In the early days of the Islamic Republic, the regime's enemies might be targeted by individuals who sought the leadership's support for their actions. This was the case in the first assassination attempt against the Shah's last prime minister, Shahpour Bakhtiar. The idea to kill him in Paris was first suggested by a pro-Iranian Lebanese and it now transpires that Ayatollah Khomeini himself expressed scepticism as to whether the assassins could be successful. Assured that they could - although they subsequently failed in their attempt - Khomeini did personally agree to let the hit-team try to kill Bakhtiar. No such decisions were any longer taken by the leadership.

The man closely associated with Iran in these matters was deeply cynical about Europe's reaction to the Berlin murders. "What about Greenpeace when the French sunk the ship in New Zealand and killed a man?" he asked. "Was that a 'green light' from the French defence ministry or the Elysee? What about the Israeli assassination of Ali Ayash, the Hamas activist (and bomber) by the Israeli intelligence last year? Did the green light to murder him come from Israeli intelligence or from (then prime minister) Shimon Peres? It must have come from Peres - but you didn't debate that. What we do is to neutralise our armed enemies. The Israelis were neutralising their armed enemies."
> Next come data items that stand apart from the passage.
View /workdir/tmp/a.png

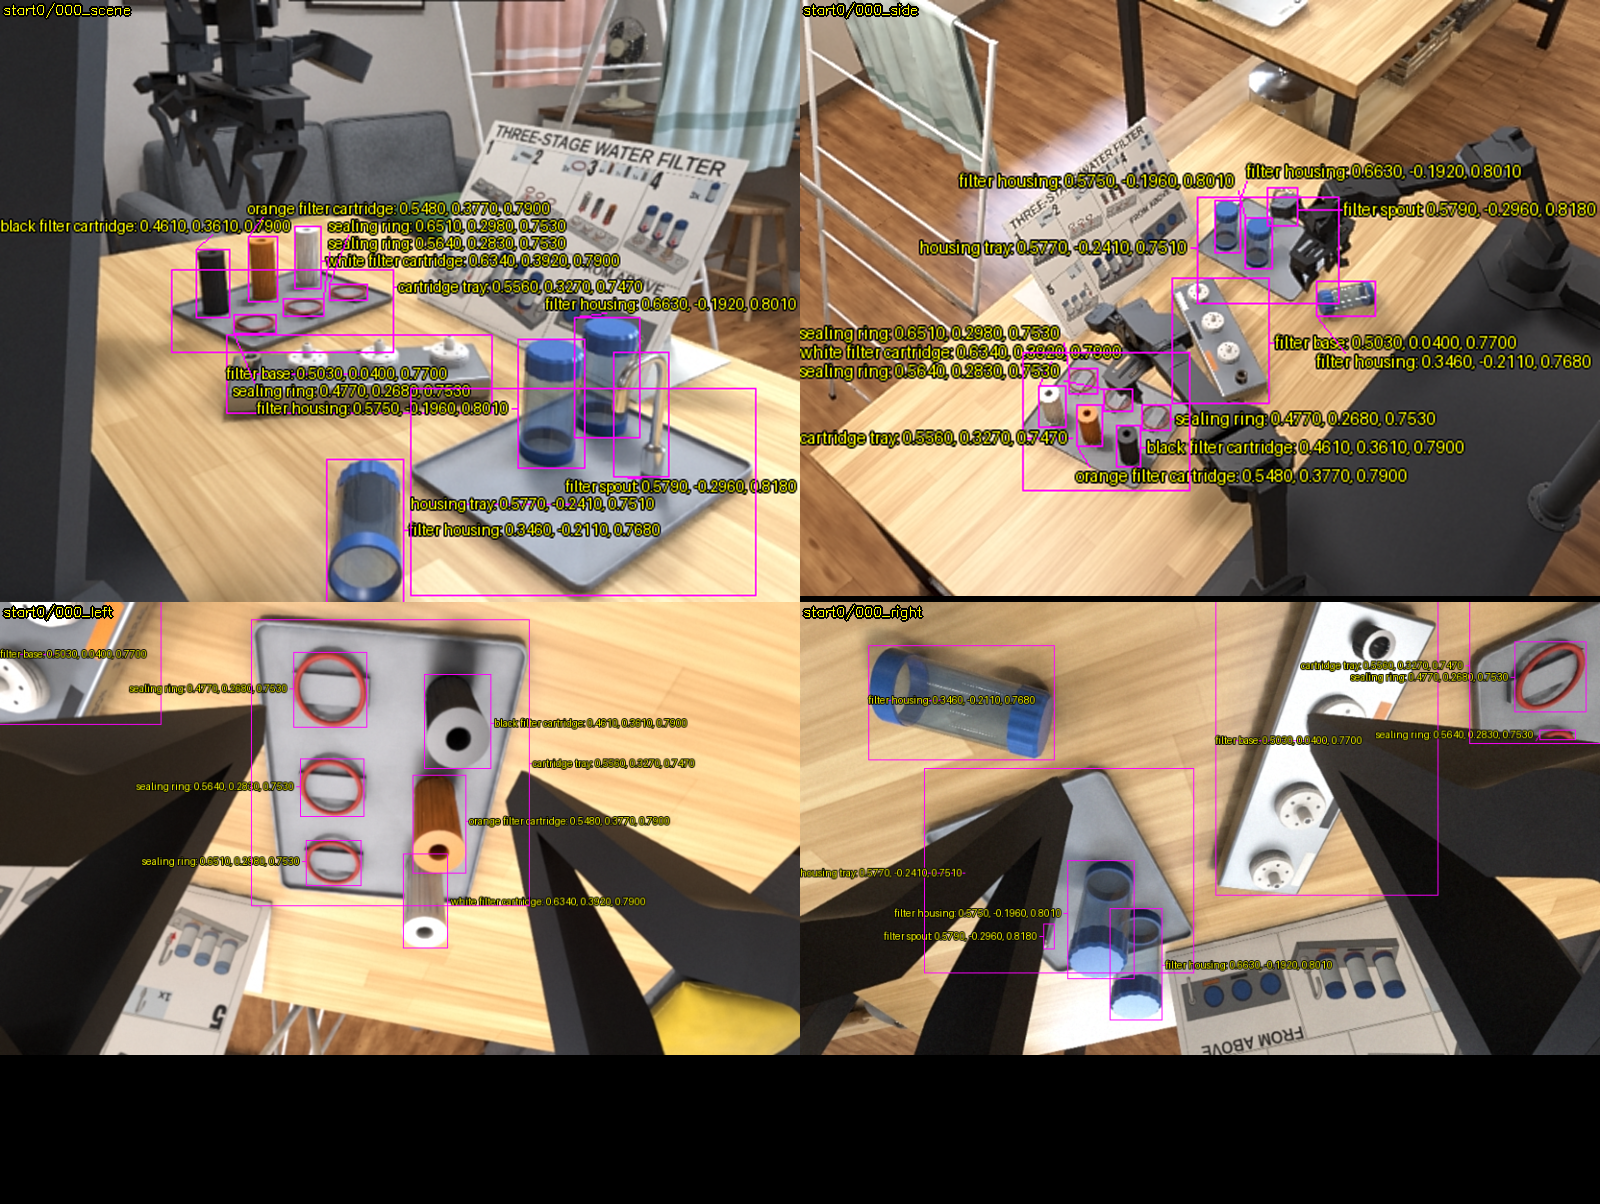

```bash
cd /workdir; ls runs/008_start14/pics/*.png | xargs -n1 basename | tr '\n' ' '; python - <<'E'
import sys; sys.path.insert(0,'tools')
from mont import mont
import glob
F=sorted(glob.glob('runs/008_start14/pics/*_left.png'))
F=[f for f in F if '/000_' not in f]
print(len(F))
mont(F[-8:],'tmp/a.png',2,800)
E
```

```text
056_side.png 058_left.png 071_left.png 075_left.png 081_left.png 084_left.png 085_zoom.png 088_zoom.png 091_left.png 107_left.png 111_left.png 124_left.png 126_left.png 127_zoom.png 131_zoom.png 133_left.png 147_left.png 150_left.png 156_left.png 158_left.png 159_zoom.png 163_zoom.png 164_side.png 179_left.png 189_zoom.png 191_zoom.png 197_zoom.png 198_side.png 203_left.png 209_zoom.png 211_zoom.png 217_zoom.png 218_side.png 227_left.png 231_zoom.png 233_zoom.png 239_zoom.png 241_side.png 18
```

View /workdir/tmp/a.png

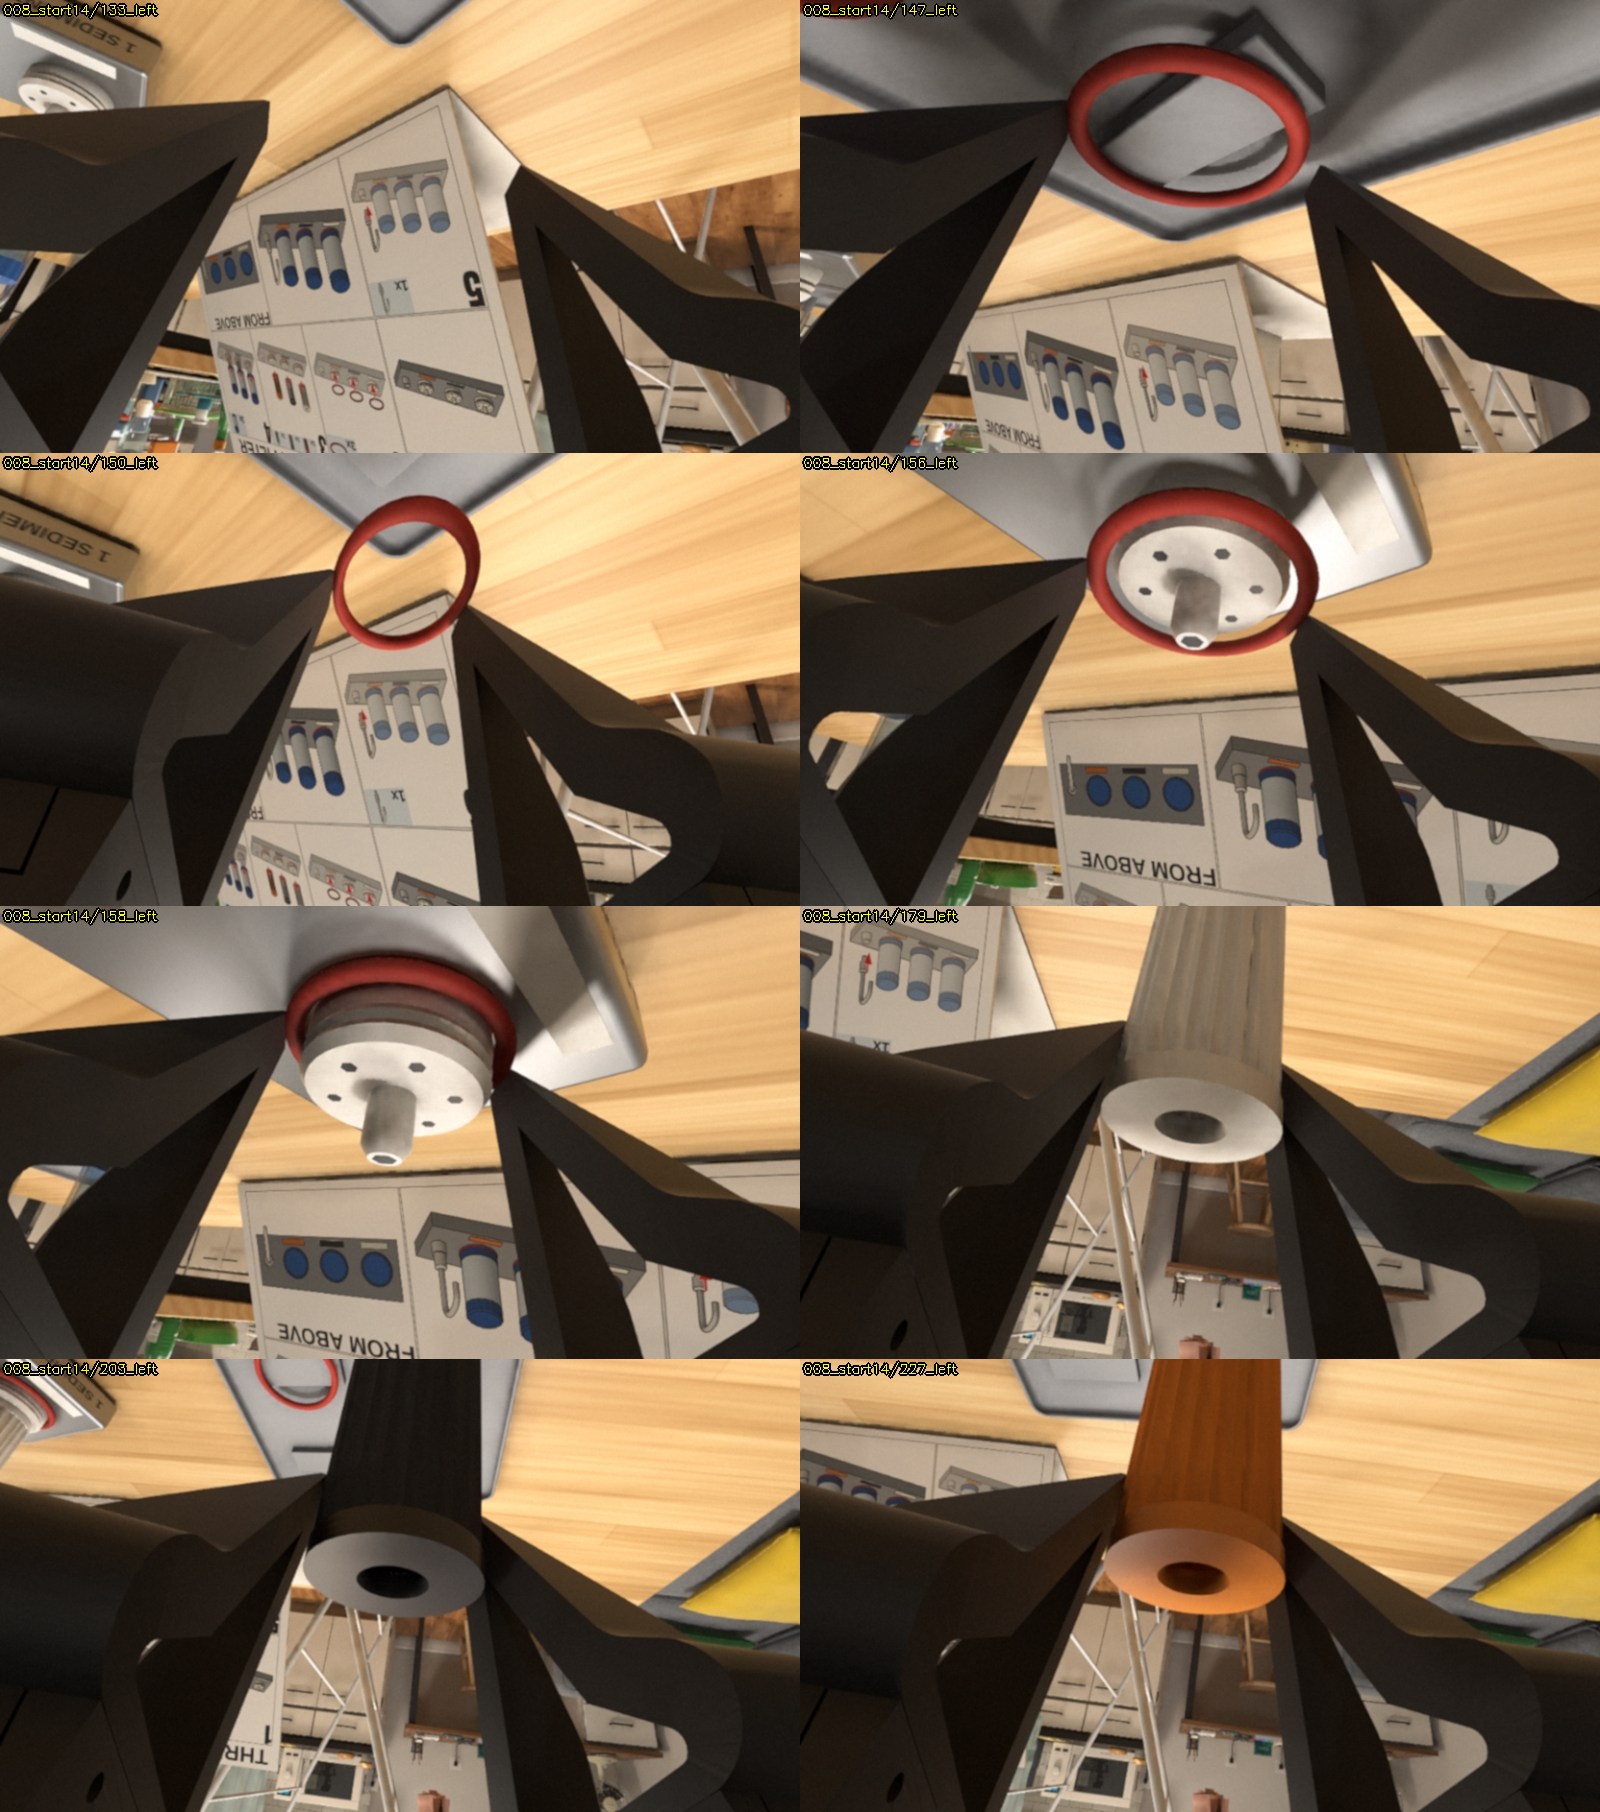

In northern Lebanon, a mysterious murder in Tripoli has still not been forgotten by those involved in the ruthless intelligence war. Anxious to kill a Lebanese close to the pro-Iranian Hizbollah called Hassan Moussawi, the source claims that a French DGSE (intelligence) team - anxious to eliminate those who were killing French troops of the multinational force in Beirut in the early 1980s - was sent to kill Moussawi as he lay in a hospital bed in Tripoli. Hassan Moussawi was indeed assassinated - but he was a peasant who happened to have the same name as the Hizbollah associate, who is still alive today. Those close to Iran believe that Moussawi's murder was sanctioned by the Elysee Palace.

"This diplomatic crisis will last three or four months," the source said, reflecting an Iranian view of the affair which will change if Europe decides to isolate Iran to the degree President Bill Clinton has been demanding. "Maybe the Iranians will think about the fact that Europe is showing that it all stands together. But I don't think it means anything in the long term. It will blow over. In the end, the regime's security remains first and foremost. The CIA openly states that it has $20m to destabilise Iran and Iraq - and it supports the armed Kurds who want to destroy the Tehran regime. So why shouldn't Iran fight back?"